Why This Matters — Key Implications for Global & Indian Dairy

  • Value-addition over volume: The experience of Fonterra underlines that simply producing large milk volumes is not enough. Unless processing, branding and supply-chain efficiency are competitive, farmer returns may stagnate — even if global dairy markets are buoyant.

  • Need for structural reform in dairy governance: Cooperative models with heavy bureaucracy and legacy structures may struggle to compete in modern global dairy markets; more agile, competitive, independent processors may deliver better returns and value to producers.

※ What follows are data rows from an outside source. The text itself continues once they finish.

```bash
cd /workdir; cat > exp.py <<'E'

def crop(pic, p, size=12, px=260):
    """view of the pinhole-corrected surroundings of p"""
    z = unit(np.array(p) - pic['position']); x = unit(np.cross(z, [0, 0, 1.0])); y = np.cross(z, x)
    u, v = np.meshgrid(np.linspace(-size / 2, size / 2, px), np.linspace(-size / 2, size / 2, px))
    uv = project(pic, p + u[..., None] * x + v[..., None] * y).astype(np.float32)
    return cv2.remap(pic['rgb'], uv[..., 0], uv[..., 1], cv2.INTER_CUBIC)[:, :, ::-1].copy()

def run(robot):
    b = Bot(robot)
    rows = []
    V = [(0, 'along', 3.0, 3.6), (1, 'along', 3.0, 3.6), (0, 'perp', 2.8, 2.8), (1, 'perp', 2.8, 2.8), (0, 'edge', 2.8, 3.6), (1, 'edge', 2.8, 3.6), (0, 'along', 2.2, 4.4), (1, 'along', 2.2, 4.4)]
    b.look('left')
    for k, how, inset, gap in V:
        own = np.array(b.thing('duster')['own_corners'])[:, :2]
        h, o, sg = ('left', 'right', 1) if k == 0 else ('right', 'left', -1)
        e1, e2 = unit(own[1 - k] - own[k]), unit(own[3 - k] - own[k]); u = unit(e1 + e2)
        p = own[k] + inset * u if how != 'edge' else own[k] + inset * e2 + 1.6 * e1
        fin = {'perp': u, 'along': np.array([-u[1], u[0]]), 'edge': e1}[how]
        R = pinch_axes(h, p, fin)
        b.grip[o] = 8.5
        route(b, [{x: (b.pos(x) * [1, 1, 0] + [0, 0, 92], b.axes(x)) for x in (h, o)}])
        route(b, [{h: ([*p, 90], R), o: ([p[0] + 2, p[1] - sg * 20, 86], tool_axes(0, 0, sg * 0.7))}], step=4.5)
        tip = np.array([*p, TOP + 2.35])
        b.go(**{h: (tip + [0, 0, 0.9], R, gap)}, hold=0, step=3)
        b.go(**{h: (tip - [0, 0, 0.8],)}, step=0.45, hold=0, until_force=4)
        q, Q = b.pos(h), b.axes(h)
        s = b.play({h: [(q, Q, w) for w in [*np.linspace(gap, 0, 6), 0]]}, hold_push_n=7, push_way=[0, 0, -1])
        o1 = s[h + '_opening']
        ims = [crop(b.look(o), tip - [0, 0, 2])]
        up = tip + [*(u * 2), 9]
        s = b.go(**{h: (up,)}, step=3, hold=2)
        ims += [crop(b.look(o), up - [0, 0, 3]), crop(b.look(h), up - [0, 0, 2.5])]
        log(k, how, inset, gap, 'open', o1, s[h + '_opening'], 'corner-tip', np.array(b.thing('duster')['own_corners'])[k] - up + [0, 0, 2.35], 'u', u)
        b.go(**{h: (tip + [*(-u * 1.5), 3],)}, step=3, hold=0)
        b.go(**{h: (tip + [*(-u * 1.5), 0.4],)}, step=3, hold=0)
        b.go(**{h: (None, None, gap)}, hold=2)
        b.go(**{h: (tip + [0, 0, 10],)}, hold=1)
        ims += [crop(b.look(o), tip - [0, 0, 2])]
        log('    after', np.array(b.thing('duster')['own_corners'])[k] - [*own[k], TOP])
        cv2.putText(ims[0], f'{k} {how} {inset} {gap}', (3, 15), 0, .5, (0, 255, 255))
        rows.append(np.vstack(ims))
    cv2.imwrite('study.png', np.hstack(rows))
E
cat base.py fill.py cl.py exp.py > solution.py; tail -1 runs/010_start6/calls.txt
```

  • Relevance for dairy-heavy nations like India: As Indian dairy output grows, relying solely on volume and commodity-milk (or powders) could lead to similar value-capture issues. The shift toward value-added dairy (cheese, whey-protein, branded milk, nutritional products) may offer more stable, higher margins — something Indian co-ops and private dairies should proactively pursue.

  • Sustainability & cost pressures demand efficiency: As global feed, energy and input costs rise (as documented by recent global dairy-cost studies), mere scale won’t protect profitability. Efficiency in processing, lean supply-chains and value-added diversification become essential.